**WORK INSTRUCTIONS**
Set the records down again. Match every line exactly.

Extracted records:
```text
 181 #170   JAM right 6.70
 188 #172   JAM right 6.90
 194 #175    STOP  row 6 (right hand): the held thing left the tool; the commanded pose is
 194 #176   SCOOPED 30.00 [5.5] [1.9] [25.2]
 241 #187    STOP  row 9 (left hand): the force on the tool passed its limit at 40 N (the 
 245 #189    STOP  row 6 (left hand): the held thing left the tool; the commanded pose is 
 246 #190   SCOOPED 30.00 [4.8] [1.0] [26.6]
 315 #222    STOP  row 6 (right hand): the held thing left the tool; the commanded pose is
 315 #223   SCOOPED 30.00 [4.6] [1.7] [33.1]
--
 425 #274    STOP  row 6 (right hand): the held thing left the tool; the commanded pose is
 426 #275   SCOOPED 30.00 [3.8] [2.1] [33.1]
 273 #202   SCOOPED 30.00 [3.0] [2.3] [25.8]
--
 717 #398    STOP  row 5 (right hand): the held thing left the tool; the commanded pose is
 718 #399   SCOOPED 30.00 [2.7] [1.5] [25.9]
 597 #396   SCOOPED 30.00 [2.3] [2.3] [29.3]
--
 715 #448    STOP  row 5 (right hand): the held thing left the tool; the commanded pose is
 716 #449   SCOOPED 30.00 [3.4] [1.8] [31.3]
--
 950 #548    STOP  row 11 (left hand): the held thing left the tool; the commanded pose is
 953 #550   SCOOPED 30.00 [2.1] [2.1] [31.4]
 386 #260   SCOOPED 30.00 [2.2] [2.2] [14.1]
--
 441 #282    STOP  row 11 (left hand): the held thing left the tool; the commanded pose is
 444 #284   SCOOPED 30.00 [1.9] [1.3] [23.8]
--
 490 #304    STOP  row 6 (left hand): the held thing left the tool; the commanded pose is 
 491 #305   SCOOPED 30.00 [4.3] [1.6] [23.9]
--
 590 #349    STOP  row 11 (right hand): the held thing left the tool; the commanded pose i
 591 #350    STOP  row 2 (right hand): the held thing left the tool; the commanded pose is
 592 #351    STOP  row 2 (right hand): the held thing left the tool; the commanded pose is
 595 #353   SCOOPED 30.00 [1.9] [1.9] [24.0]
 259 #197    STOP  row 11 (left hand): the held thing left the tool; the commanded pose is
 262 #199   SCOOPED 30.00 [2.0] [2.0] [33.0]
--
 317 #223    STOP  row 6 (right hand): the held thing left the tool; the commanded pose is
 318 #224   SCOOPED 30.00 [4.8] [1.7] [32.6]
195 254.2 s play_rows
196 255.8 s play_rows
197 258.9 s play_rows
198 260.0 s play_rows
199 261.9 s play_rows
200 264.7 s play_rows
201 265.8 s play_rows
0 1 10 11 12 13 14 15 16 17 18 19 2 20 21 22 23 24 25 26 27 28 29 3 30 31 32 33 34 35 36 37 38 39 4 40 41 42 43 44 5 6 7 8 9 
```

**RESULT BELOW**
```text
 181 #170   JAM right 6.70
 188 #172   JAM right 6.90
 194 #175    STOP  row 6 (right hand): the held thing left the tool; the commanded pose is
 194 #176   SCOOPED 30.00 [5.5] [1.9] [25.2]
 241 #187    STOP  row 9 (left hand): the force on the tool passed its limit at 40 N (the 
 245 #189    STOP  row 6 (left hand): the held thing left the tool; the commanded pose is 
 246 #190   SCOOPED 30.00 [4.8] [1.0] [26.6]
 315 #222    STOP  row 6 (right hand): the held thing left the tool; the commanded pose is
 315 #223   SCOOPED 30.00 [4.6] [1.7] [33.1]
--
 425 #274    STOP  row 6 (right hand): the held thing left the tool; the commanded pose is
 426 #275   SCOOPED 30.00 [3.8] [2.1] [33.1]
 273 #202   SCOOPED 30.00 [3.0] [2.3] [25.8]
--
 717 #398    STOP  row 5 (right hand): the held thing left the tool; the commanded pose is
 718 #399   SCOOPED 30.00 [2.7] [1.5] [25.9]
 597 #396   SCOOPED 30.00 [2.3] [2.3] [29.3]
--
 715 #448    STOP  row 5 (right hand): the held thing left the tool; the commanded pose is
 716 #449   SCOOPED 30.00 [3.4] [1.8] [31.3]
--
 950 #548    STOP  row 11 (left hand): the held thing left the tool; the commanded pose is
 953 #550   SCOOPED 30.00 [2.1] [2.1] [31.4]
 386 #260   SCOOPED 30.00 [2.2] [2.2] [14.1]
--
 441 #282    STOP  row 11 (left hand): the held thing left the tool; the commanded pose is
 444 #284   SCOOPED 30.00 [1.9] [1.3] [23.8]
--
 490 #304    STOP  row 6 (left hand): the held thing left the tool; the commanded pose is 
 491 #305   SCOOPED 30.00 [4.3] [1.6] [23.9]
--
 590 #349    STOP  row 11 (right hand): the held thing left the tool; the commanded pose i
 591 #350    STOP  row 2 (right hand): the held thing left the tool; the commanded pose is
 592 #351    STOP  row 2 (right hand): the held thing left the tool; the commanded pose is
 595 #353   SCOOPED 30.00 [1.9] [1.9] [24.0]
 259 #197    STOP  row 11 (left hand): the held thing left the tool; the commanded pose is
 262 #199   SCOOPED 30.00 [2.0] [2.0] [33.0]
--
 317 #223    STOP  row 6 (right hand): the held thing left the tool; the commanded pose is
 318 #224   SCOOPED 30.00 [4.8] [1.7] [32.6]
195 254.2 s play_rows
196 255.8 s play_rows
197 258.9 s play_rows
198 260.0 s play_rows
199 261.9 s play_rows
200 264.7 s play_rows
201 265.8 s play_rows
0 1 10 11 12 13 14 15 16 17 18 19 2 20 21 22 23 24 25 26 27 28 29 3 30 31 32 33 34 35 36 37 38 39 4 40 41 42 43 44 5 6 7 8 9 
```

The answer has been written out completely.